Two presentations by Mike Baldwin and Lewis Jones.
Mike Baldwin (harp researcher and 2018 PhD graduate) and Lewis Jones (supervisor of music-related and material culture research) will discuss museum, archival and iconographical research centred on the harp and music making in the eighteenth and nineteenth centuries.
Mike will introduce their project to investigate and make a working replica of the earliest kind of pedal harp (the pitch of whose strings can be raised by depressing several small pedals), developed by Jakob Hochbrucker in Bavaria at the end of the seventeenth century, and played and promoted by members of his family during the eighteenth. He will report on their recent examination of the second earliest extant pedal harp (1728), in the Musée de la musique, Paris.
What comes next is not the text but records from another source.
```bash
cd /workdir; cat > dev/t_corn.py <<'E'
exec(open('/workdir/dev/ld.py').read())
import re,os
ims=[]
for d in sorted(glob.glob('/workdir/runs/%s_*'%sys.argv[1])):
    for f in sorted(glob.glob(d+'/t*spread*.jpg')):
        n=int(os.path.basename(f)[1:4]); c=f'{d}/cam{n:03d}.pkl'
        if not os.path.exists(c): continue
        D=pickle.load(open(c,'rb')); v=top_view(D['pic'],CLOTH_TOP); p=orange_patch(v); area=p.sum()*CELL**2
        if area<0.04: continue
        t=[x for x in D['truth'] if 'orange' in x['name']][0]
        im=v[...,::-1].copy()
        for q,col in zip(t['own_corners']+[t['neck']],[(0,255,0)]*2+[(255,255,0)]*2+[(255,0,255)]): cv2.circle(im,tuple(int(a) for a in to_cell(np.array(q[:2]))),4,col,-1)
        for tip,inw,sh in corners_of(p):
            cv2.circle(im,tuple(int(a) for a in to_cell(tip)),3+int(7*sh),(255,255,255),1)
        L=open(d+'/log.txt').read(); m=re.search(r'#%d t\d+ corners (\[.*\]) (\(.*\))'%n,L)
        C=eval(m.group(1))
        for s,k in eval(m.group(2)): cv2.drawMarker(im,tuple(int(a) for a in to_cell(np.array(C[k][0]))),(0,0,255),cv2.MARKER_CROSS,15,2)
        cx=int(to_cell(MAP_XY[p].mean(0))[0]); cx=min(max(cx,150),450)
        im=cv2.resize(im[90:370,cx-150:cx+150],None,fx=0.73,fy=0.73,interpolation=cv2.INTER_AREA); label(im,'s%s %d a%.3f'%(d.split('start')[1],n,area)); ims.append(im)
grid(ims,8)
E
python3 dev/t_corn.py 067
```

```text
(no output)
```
Lewis will consider the musical use of Hochbrucker's harp, drawing on printed music, and documentary and pictorial sources, and the prospect of using the reconstructed harp in contemporary practice. He will then compare mid-eighteenth century use of the harp with domestic harp and guitar playing by women at Lacock Abbey, Wiltshire, represented in the earliest photographs ever taken of music making (c1840), by William Henry Fox Talbot.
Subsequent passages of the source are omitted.